As mortes deste fim de semana, após os temporais que atingiram principalmente a Região Metropolitana do Recife e a Zona da Mata, têm relação direta com as políticas de planejamento urbano, uso do solo e habitação das cidades. E não apenas isso: a falta de estratégias e de investimentos para lidar com as mudanças climáticas, que, ano a ano, reservam cenários ainda mais extremos. Até o fechamento desta reportagem, foram contabilizadas 93 mortes e aproximadamente 5 mil pessoas desabrigadas em Pernambuco. Ao menos 26 ainda estão desaparecidas. Essas perdas, todas em áreas vulneráveis, ocupadas por uma maioria negra, não são consequência apenas dos elevados índices pluviométricos.

Está no relatório do Painel Intergovernamental das Mudanças Climáticas (IPCC, sigla em inglês), da Organização das Nações Unidas (ONU): Recife é a capital mais ameaçada do Brasil e a 16ª cidade mais ameaçada do mundo pelas mudanças climáticas com o aumento do nível do mar. Em vez de ações e investimentos para mitigação e adaptação, o que tem se visto no Recife – e também em outros municípios metropolitanos – são gestões na contramão do direito à cidade, com poucos recursos destinados a moradia, urbanização de áreas de risco e requalificação das Zonas Especiais de Interesse Social (Zeis).

Enquanto uma pequena parcela da população, formada majoritariamente pela elite branca, usufrui de uma infraestrutura digna e que atrai o mercado imobiliário, a classe trabalhadora mais pobre é empurrada para áreas vulneráveis de morros e encostas, construindo suas casas de forma irregular e em pontos de risco.

Em 2020, uma pesquisa do Instituto Brasileiro de Geografia e Estatística (IBGE) mostrou que Recife é a capital com maior índice de desigualdade do país.
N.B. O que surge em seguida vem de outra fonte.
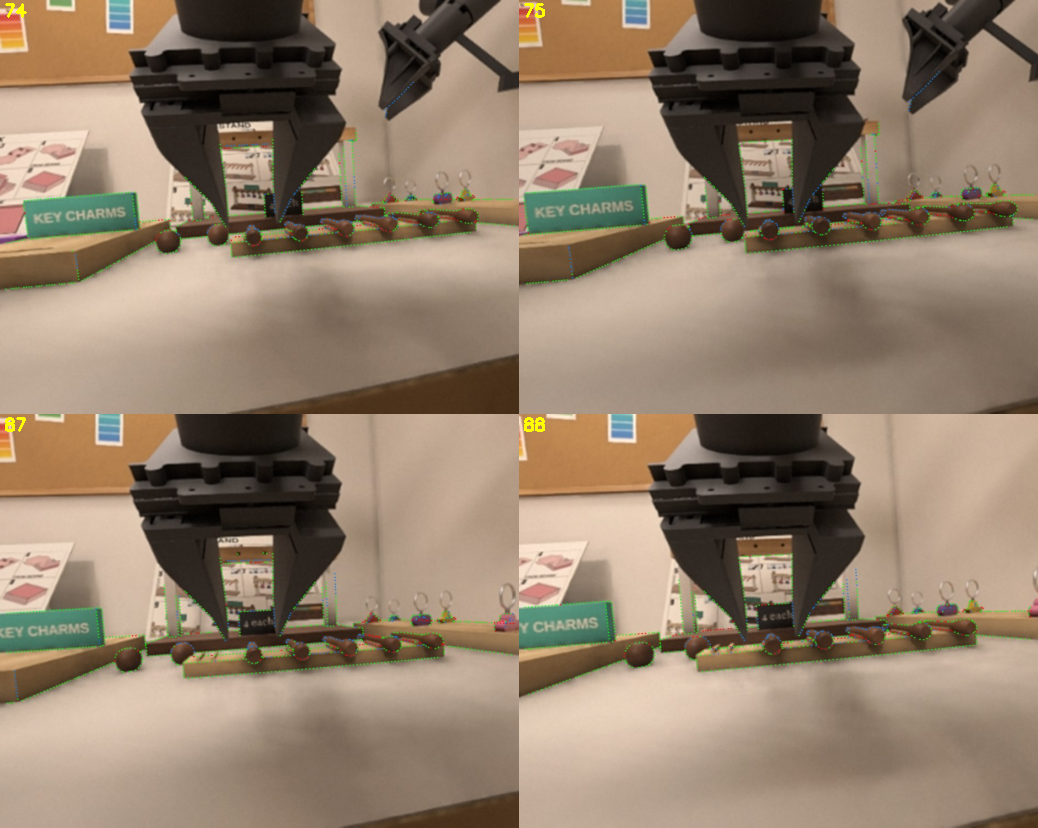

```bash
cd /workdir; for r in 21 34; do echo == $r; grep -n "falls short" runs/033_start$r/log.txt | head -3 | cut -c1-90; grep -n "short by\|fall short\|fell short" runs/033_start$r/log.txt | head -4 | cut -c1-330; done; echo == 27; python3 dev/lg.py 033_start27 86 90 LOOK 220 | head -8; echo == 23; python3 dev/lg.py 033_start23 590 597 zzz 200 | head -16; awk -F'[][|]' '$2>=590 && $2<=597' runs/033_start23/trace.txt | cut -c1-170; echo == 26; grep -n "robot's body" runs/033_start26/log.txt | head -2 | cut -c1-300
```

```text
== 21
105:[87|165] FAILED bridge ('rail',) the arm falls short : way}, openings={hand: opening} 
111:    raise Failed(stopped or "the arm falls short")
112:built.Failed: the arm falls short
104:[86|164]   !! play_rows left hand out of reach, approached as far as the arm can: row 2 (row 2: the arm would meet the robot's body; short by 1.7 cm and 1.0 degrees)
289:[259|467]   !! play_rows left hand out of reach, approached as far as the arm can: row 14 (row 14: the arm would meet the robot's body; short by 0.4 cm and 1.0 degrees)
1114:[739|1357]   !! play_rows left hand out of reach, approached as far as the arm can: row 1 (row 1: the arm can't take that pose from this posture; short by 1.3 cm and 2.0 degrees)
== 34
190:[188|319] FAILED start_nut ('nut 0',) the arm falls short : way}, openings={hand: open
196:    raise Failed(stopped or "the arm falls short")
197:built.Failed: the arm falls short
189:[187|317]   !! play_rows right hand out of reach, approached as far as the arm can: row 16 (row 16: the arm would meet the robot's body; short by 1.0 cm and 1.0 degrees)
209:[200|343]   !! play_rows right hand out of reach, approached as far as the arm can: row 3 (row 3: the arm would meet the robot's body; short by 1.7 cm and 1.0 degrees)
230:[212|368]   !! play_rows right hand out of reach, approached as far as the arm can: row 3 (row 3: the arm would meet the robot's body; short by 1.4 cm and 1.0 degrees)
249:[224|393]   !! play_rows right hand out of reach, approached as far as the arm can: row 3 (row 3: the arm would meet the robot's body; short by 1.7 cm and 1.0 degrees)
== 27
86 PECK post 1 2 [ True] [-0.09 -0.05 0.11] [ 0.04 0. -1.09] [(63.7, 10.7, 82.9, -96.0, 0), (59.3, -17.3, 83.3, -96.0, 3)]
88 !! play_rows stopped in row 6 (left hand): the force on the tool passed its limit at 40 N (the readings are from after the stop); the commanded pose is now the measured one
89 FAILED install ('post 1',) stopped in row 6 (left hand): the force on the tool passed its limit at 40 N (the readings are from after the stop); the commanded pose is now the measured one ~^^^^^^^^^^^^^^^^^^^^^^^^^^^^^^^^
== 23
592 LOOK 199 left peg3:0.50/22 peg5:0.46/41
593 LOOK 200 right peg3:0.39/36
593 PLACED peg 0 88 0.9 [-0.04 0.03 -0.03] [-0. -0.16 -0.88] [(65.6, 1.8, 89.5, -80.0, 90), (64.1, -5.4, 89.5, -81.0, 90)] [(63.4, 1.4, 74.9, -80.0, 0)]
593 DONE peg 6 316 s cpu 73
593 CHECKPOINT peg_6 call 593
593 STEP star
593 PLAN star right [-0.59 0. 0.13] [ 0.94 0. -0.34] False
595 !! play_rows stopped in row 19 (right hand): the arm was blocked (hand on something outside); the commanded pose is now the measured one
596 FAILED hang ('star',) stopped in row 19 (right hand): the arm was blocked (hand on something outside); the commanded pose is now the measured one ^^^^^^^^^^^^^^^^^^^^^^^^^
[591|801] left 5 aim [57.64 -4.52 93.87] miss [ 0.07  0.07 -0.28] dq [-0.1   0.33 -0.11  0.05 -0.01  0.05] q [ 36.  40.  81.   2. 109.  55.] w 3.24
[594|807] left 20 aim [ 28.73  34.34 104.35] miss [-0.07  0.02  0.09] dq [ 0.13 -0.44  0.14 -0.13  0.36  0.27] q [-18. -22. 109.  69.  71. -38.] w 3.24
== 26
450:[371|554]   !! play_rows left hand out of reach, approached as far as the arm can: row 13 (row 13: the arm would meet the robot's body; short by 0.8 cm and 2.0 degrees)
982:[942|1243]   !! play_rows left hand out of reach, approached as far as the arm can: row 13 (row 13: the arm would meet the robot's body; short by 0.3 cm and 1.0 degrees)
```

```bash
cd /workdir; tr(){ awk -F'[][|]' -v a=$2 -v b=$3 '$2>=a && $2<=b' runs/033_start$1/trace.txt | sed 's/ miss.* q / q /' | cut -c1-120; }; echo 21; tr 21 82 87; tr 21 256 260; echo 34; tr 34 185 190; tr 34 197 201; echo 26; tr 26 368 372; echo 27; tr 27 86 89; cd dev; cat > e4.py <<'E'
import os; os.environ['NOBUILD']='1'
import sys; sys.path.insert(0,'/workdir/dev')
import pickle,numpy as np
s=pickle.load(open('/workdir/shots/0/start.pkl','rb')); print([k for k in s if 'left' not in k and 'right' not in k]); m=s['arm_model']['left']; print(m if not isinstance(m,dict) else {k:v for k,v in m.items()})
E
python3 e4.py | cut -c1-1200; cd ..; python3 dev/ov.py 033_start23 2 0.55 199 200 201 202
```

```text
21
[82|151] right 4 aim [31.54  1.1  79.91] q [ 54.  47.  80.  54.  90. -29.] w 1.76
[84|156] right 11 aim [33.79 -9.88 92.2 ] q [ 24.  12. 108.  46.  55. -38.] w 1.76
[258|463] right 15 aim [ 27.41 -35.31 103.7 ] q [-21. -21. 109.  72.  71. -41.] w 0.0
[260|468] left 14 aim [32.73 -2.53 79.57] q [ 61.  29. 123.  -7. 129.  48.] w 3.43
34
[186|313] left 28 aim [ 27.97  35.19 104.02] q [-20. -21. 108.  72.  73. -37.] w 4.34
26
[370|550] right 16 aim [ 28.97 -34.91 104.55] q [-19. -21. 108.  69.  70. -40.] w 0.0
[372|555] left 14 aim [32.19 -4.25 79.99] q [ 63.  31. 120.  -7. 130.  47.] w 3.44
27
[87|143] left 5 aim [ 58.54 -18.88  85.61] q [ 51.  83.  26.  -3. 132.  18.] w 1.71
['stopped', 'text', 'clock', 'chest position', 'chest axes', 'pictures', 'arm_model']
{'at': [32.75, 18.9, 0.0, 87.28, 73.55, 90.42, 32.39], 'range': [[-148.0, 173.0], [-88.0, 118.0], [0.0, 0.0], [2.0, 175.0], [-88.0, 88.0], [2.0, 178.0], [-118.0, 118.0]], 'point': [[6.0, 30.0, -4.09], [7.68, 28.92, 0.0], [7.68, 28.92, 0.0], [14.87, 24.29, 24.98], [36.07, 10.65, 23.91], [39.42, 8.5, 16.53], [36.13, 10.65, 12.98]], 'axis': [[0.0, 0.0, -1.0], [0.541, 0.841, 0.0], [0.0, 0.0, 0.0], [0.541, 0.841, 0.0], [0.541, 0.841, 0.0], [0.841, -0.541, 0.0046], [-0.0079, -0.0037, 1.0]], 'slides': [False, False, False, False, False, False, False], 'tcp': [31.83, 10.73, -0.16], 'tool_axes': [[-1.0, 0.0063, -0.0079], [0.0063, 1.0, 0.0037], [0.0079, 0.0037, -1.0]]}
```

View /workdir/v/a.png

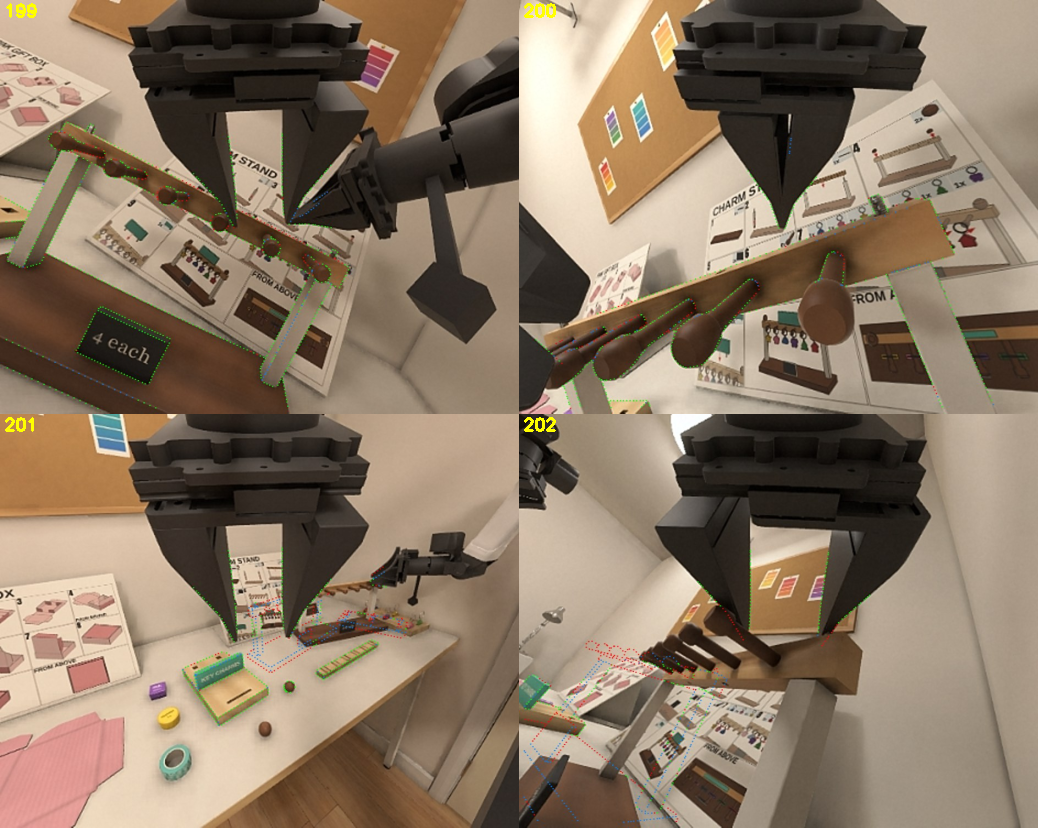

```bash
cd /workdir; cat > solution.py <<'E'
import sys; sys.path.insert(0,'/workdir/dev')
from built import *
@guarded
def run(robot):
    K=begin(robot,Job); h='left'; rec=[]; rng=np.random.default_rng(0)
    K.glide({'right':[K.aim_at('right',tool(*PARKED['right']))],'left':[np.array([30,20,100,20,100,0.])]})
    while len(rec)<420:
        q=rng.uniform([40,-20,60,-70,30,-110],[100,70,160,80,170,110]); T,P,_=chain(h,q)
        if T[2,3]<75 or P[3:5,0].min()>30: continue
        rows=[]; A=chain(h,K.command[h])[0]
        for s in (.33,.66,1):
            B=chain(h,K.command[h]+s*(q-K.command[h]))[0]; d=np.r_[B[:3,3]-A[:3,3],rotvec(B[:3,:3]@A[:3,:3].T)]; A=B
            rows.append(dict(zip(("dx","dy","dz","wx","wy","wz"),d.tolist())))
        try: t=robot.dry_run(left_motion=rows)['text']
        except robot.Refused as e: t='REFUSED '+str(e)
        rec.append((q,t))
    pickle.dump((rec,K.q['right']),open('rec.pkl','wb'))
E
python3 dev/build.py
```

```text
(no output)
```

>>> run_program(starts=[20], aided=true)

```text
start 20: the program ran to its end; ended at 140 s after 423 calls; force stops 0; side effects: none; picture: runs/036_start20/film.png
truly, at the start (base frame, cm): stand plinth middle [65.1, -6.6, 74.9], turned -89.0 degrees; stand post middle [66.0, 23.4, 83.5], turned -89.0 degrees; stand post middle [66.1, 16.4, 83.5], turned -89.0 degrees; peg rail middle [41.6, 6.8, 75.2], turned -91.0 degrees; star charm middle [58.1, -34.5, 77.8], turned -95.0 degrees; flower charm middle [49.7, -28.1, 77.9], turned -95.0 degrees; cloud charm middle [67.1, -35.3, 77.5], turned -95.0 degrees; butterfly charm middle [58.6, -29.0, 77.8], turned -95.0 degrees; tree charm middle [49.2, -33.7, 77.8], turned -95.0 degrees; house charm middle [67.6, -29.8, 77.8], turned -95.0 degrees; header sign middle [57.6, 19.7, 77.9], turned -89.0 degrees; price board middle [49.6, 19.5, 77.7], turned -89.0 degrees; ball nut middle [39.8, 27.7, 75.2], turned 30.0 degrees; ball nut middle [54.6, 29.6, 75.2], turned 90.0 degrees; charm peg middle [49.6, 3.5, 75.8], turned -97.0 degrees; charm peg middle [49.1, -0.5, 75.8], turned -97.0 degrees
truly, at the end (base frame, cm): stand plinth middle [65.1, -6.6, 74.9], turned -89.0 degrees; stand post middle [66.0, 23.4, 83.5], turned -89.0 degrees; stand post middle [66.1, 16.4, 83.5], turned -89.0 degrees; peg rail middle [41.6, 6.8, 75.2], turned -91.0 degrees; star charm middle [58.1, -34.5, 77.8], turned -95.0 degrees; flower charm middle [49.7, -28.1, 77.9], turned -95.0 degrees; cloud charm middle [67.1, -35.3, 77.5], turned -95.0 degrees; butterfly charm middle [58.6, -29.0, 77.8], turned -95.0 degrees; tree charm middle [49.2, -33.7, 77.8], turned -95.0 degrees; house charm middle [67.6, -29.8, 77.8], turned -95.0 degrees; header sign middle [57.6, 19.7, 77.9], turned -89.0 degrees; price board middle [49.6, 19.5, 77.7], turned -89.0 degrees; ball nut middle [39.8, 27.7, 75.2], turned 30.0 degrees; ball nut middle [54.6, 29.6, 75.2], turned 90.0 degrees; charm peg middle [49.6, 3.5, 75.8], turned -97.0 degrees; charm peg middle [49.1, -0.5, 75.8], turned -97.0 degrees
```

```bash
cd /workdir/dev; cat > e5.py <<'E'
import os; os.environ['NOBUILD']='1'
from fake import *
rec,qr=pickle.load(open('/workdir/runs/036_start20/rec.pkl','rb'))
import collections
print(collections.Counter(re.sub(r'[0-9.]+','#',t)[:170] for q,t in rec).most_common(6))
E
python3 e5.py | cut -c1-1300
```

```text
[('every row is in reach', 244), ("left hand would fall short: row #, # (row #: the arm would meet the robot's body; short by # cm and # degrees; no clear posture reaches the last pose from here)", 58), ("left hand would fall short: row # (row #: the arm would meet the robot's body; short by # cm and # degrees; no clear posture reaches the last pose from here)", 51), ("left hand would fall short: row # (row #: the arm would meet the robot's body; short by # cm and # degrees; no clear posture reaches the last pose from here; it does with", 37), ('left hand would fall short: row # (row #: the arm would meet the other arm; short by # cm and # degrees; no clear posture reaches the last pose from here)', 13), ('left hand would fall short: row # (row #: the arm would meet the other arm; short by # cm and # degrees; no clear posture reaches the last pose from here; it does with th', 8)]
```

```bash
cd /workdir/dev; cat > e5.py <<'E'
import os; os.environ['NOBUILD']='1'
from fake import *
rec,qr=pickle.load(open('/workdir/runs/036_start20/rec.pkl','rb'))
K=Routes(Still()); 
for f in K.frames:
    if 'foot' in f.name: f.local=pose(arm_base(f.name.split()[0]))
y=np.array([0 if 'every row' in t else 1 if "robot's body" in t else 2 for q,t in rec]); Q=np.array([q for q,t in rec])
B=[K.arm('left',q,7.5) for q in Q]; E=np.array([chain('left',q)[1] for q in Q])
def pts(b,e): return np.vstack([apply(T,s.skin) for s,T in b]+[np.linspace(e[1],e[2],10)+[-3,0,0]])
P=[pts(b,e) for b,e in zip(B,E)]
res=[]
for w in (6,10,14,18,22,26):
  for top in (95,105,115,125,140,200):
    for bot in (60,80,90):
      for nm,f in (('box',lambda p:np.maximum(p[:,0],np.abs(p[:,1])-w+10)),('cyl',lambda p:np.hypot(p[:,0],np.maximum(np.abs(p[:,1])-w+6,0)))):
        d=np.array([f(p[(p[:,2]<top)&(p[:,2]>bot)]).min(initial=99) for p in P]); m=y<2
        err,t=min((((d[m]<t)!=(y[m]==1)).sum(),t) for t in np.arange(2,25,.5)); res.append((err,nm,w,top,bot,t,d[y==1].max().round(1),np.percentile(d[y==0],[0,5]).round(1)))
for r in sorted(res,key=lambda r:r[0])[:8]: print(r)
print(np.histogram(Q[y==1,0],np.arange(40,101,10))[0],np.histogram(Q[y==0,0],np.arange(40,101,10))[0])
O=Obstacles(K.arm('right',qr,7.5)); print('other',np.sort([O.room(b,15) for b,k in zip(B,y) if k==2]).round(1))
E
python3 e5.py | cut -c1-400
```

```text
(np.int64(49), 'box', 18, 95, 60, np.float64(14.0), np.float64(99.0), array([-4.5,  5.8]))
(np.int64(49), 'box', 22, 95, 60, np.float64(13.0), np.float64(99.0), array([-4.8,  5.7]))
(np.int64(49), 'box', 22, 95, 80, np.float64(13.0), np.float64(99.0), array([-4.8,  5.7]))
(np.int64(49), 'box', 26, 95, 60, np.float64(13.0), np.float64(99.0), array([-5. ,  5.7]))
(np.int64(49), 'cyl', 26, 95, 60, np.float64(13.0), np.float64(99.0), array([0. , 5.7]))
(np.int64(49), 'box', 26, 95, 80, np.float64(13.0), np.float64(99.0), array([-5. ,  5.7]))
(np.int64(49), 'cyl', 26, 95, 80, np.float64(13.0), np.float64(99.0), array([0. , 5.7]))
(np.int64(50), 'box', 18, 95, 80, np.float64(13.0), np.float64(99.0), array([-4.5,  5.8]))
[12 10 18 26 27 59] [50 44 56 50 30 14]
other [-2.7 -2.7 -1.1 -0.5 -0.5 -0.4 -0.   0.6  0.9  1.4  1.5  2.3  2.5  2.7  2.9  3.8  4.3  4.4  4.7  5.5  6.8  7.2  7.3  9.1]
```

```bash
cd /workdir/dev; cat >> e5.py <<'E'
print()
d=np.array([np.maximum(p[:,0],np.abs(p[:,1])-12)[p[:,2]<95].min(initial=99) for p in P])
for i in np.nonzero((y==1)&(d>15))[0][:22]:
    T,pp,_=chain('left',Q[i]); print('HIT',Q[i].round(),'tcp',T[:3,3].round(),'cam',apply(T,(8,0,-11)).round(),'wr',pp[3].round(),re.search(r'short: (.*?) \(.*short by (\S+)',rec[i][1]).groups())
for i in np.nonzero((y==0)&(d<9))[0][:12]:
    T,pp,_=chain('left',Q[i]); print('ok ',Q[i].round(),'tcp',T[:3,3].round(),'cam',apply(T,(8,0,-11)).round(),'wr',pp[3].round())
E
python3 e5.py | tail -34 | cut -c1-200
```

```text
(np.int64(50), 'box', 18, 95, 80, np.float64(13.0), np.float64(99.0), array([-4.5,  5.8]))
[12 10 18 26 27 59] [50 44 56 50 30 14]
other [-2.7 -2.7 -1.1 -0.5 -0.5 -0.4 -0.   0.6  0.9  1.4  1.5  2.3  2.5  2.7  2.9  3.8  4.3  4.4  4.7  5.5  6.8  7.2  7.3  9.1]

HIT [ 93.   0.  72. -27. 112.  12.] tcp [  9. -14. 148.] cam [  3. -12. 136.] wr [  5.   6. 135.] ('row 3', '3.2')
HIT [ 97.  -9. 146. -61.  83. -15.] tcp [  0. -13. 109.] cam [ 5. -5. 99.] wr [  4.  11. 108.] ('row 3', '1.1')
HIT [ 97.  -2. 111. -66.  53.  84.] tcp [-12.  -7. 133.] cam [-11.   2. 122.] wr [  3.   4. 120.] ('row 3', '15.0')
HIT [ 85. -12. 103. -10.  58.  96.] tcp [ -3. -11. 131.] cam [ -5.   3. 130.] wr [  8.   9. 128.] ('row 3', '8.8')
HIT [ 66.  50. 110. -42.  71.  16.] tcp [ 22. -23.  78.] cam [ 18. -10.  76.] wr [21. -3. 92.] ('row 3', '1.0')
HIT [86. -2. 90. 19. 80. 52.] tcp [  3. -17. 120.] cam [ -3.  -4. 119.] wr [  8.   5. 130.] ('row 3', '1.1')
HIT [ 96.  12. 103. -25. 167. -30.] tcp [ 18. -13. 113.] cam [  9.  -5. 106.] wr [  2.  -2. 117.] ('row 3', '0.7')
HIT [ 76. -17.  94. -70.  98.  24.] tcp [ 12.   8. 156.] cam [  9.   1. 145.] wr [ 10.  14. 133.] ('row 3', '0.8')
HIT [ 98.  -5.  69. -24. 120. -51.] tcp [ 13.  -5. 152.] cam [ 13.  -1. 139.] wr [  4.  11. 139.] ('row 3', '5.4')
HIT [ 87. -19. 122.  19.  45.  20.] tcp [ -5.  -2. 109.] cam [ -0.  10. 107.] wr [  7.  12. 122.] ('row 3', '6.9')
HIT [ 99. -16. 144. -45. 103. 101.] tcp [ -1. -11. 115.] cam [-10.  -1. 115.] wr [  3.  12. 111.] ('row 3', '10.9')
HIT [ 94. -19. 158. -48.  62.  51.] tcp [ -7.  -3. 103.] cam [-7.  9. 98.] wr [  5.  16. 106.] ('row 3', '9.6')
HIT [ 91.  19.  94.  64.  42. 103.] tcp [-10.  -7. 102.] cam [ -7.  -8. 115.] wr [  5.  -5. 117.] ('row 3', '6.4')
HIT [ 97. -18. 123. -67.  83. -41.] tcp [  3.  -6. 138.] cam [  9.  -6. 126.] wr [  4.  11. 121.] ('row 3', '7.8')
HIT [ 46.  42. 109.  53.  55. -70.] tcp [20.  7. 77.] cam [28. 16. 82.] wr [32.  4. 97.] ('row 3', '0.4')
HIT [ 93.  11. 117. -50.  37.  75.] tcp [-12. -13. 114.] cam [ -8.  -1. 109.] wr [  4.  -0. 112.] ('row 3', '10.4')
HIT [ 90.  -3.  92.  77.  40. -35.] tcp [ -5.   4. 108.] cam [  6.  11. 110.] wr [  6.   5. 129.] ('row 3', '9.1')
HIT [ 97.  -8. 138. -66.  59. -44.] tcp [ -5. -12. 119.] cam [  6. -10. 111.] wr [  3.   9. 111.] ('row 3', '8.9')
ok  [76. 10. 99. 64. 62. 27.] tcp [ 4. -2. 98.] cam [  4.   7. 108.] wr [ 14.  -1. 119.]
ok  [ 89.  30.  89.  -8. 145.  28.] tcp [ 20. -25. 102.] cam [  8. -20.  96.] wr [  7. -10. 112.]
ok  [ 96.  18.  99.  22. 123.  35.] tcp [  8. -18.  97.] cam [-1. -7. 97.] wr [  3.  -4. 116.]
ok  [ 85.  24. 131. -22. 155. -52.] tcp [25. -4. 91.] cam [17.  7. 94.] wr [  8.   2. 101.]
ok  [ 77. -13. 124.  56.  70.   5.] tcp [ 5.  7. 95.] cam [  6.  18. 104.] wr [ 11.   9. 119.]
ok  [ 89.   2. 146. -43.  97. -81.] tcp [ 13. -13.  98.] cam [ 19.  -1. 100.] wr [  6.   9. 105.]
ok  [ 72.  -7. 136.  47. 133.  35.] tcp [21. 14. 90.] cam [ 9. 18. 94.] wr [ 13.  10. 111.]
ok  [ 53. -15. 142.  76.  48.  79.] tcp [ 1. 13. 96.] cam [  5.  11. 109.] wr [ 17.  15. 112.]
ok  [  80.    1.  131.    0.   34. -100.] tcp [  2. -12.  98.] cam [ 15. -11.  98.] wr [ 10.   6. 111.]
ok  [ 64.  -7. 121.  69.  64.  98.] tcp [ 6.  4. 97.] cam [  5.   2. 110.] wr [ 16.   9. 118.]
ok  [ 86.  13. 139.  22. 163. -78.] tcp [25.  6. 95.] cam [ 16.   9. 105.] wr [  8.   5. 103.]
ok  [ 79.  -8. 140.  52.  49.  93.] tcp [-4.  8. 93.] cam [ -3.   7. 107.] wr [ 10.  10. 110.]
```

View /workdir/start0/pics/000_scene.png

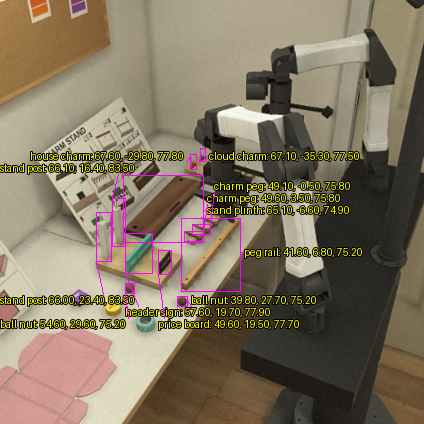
Para a diretora da Habitat para a Humanidade Brasil, Socorro Leite, isso se reflete nas condições de moradia da cidade. “O contexto é bem grave. O Recife não tem uma política habitacional que enfrente essa situação de desigualdade em suas diversas necessidades. Não é só construir novas moradias. Muitas comunidades não têm infraestrutura, estão em áreas de risco em que uma ação de mitigação poderia tirá-las do risco. O que temos é um vazio de política habitacional. E isso significa condenar à morte parte da população”, avalia.

Socorro também critica a falta de uma política de ação emergencial: “Não tem um desenho de monitoramento e de uma resposta a um desastre, como locais adequados para receber as famílias e um auxílio que viabilizasse o aluguel de uma moradia em outro lugar. O auxílio moradia do Recife é de R$ 200 e isso não dá para alugar nem um barraco. Não temos atenção nem para as emergências, quanto mais para as questões estruturadoras, como a contenção de encostas e a construção de novas moradias em locais seguros. É algo generalizado na região metropolitana”.

Na avaliação da especialista, é fundamental que as prefeituras revejam os mapas das áreas de risco. “Por conta do volume das chuvas e de ficarem em regiões mais baixas, alguns locais que não constavam como de risco também foram afetados, com as famílias tendo que recuperar casas e móveis”, explica. Com as mudanças climáticas, as perspectivas são de que cada vez mais será necessário mais atenção à prevenção. “Não precisaremos só de mais investimentos, mas também de planejamento urbano, leis e planos em uma outra lógica. Não podemos continuar adensando as cidades do jeito que adensamos, desrespeitando as áreas de proteção ambiental, sem produzir moradia adequada em locais seguros. Não é só recurso, é uma postura diferente dos governantes. O planejamento urbano não pode ser guiado pelo mercado imobiliário, como é hoje. As chuvas vão estar cada vez mais imprevisíveis e intensas. E não estamos minimamente preparados para isso”, criticou.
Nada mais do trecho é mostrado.